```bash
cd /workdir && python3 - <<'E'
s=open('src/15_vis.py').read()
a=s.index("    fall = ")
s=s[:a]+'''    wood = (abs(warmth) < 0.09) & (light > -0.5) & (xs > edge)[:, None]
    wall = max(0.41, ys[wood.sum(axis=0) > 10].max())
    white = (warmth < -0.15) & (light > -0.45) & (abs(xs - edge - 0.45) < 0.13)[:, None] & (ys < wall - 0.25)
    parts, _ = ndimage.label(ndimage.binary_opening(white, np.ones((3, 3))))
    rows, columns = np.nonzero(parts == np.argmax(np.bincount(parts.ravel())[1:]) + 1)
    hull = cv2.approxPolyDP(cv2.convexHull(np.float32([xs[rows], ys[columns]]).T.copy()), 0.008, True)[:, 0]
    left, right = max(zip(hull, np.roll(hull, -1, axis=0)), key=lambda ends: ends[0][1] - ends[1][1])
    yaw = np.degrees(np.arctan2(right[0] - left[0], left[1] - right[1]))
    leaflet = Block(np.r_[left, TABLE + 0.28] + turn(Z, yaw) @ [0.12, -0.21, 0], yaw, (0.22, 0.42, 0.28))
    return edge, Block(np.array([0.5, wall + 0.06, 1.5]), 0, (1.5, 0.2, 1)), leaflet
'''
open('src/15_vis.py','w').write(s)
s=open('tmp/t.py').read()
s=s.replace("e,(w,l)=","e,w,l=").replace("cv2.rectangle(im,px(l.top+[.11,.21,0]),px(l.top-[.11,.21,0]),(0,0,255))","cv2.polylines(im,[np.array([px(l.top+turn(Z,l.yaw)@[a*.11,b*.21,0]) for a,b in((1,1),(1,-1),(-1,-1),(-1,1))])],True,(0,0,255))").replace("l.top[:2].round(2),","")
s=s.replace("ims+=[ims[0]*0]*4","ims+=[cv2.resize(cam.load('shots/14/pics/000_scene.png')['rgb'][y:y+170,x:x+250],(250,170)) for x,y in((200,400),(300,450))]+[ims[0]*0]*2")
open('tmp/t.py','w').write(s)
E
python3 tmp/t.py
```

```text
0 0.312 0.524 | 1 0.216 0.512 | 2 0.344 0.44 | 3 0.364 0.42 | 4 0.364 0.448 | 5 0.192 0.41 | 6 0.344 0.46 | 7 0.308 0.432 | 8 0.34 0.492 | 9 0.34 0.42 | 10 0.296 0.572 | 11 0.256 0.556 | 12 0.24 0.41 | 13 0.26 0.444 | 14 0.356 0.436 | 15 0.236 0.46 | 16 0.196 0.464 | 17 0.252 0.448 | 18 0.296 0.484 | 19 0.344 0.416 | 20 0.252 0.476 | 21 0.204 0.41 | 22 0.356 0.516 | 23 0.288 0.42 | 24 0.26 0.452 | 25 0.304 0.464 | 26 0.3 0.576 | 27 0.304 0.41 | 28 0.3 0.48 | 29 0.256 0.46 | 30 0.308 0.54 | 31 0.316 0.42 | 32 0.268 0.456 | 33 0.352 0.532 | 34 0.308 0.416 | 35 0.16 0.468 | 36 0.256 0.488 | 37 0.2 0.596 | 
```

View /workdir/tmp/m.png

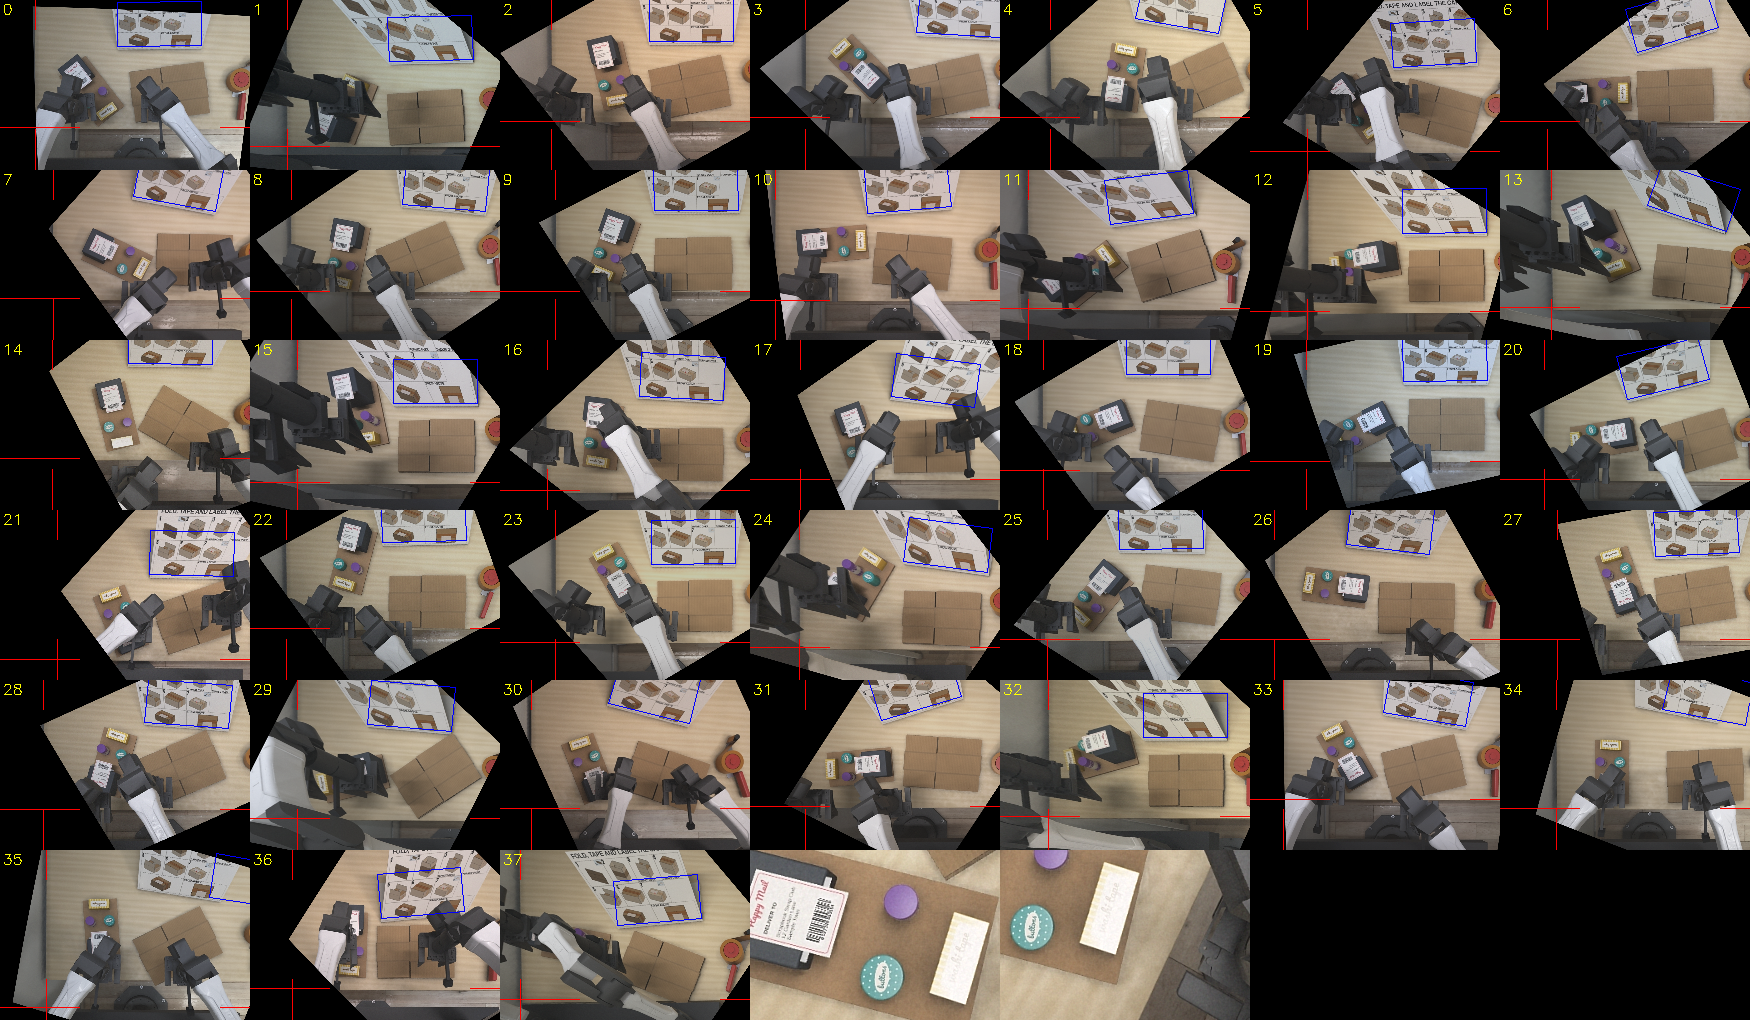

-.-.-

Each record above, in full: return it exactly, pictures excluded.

```bash
cd /workdir && python3 - <<'E'
s=open('src/15_vis.py').read()
a=s.index("    fall = ")
s=s[:a]+'''    wood = (abs(warmth) < 0.09) & (light > -0.5) & (xs > edge)[:, None]
    wall = max(0.41, ys[wood.sum(axis=0) > 10].max())
    white = (warmth < -0.15) & (light > -0.45) & (abs(xs - edge - 0.45) < 0.13)[:, None] & (ys < wall - 0.25)
    parts, _ = ndimage.label(ndimage.binary_opening(white, np.ones((3, 3))))
    rows, columns = np.nonzero(parts == np.argmax(np.bincount(parts.ravel())[1:]) + 1)
    hull = cv2.approxPolyDP(cv2.convexHull(np.float32([xs[rows], ys[columns]]).T.copy()), 0.008, True)[:, 0]
    left, right = max(zip(hull, np.roll(hull, -1, axis=0)), key=lambda ends: ends[0][1] - ends[1][1])
    yaw = np.degrees(np.arctan2(right[0] - left[0], left[1] - right[1]))
    leaflet = Block(np.r_[left, TABLE + 0.28] + turn(Z, yaw) @ [0.12, -0.21, 0], yaw, (0.22, 0.42, 0.28))
    return edge, Block(np.array([0.5, wall + 0.06, 1.5]), 0, (1.5, 0.2, 1)), leaflet
'''
open('src/15_vis.py','w').write(s)
s=open('tmp/t.py').read()
s=s.replace("e,(w,l)=","e,w,l=").replace("cv2.rectangle(im,px(l.top+[.11,.21,0]),px(l.top-[.11,.21,0]),(0,0,255))","cv2.polylines(im,[np.array([px(l.top+turn(Z,l.yaw)@[a*.11,b*.21,0]) for a,b in((1,1),(1,-1),(-1,-1),(-1,1))])],True,(0,0,255))").replace("l.top[:2].round(2),","")
s=s.replace("ims+=[ims[0]*0]*4","ims+=[cv2.resize(cam.load('shots/14/pics/000_scene.png')['rgb'][y:y+170,x:x+250],(250,170)) for x,y in((200,400),(300,450))]+[ims[0]*0]*2")
open('tmp/t.py','w').write(s)
E
python3 tmp/t.py
```

```text
0 0.312 0.524 | 1 0.216 0.512 | 2 0.344 0.44 | 3 0.364 0.42 | 4 0.364 0.448 | 5 0.192 0.41 | 6 0.344 0.46 | 7 0.308 0.432 | 8 0.34 0.492 | 9 0.34 0.42 | 10 0.296 0.572 | 11 0.256 0.556 | 12 0.24 0.41 | 13 0.26 0.444 | 14 0.356 0.436 | 15 0.236 0.46 | 16 0.196 0.464 | 17 0.252 0.448 | 18 0.296 0.484 | 19 0.344 0.416 | 20 0.252 0.476 | 21 0.204 0.41 | 22 0.356 0.516 | 23 0.288 0.42 | 24 0.26 0.452 | 25 0.304 0.464 | 26 0.3 0.576 | 27 0.304 0.41 | 28 0.3 0.48 | 29 0.256 0.46 | 30 0.308 0.54 | 31 0.316 0.42 | 32 0.268 0.456 | 33 0.352 0.532 | 34 0.308 0.416 | 35 0.16 0.468 | 36 0.256 0.488 | 37 0.2 0.596 | 
```

View /workdir/tmp/m.png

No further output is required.